Then Perseus again took flight, and in his flight he passed over many lands and suffered weariness and want, and sometimes felt his faith growing low. Yet ever he sped on, hoping ever, enduring ever. In Egypt he had rest and was fed and honoured by the people of the land, who were fain to keep him to be one of their gods. And in a place called Chemmis they built a statue of him when he had gone, and for many hundreds of years it stood there. And the Egyptians said that ever and again Perseus returned, and that when he came the Nile rose high and the season was fruitful because he had blessed their land.
Far down below him as he flew one day he sawsomething white on a purple rock in the sea. It seemed too large to be a snowy-plumaged bird, and he darted swiftly downward that he might see more clearly. The spray lashed against the steep rocks of the desolate island, and showered itself upon a figure that at first he took to be a statue of white marble. The figure was but that of a girl, slight and very youthful, yet more fair even than any of the nymphs of the Hesperides. Invisible in his Helmet of Darkness, Perseus drew near, and saw that the fragile white figure was shaken by shivering sobs. The waves, every few moments, lapped up on her little cold white feet, and he saw that heavy chains held her imprisoned to that chilly rock in the sea. A great anger stirred the heart of Perseus, and swiftly he took the helmet from his head and stood beside her. The maid gave a cry of terror, but there was no evil thing in the face of Perseus. Naught but strength and kindness and purity shone out of his steady eyes.

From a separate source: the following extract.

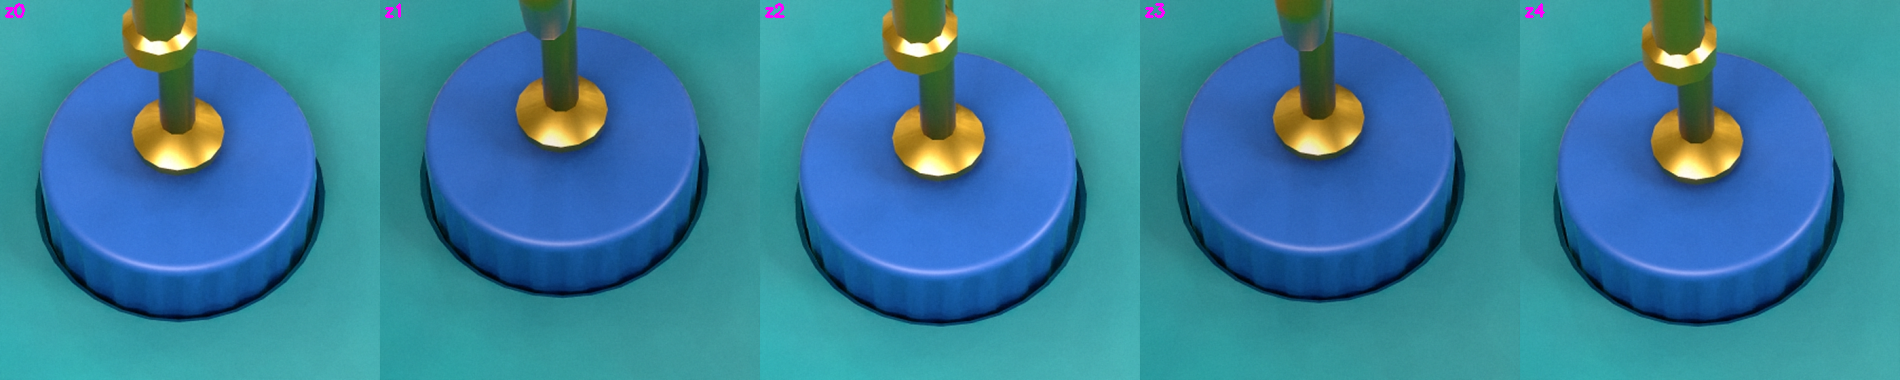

Thus when, very gently, he asked her what was the meaning of her cruel imprisonment, she told him the piteous story, as a little child tells the story of its grief to the mother who comforts it. Her mother was queen of Ethiopia, she said, and very, very beautiful. But when the queen had boasted that no nymph who played amongst the snow-crested billows of the sea was as fair as she, a terrible punishment was sent to her. All along the coast of her father’s kingdom a loathsome sea-monster came to hold its sway, and hideous were its ravages. Men and women, children and animals, allwere equally desirable food for its insatiate maw, and the whole land of Ethiopia lay in mourning because of it. At last her father, the king, had consulted an oracle that he might find help to rid the land of the monster. And the oracle had told him that only when his fair daughter, Andromeda, had been sacrificed to the creature that scourged the sea-coast would the country go free. Thus had she been brought there by her parents that one life might be given for many, and that her mother’s broken heart might expiate her sin of vanity. Even as Andromeda spoke, the sea was broken by the track of a creature that cleft the water as does the forerunning gale of a mighty storm. And Andromeda gave a piteous cry.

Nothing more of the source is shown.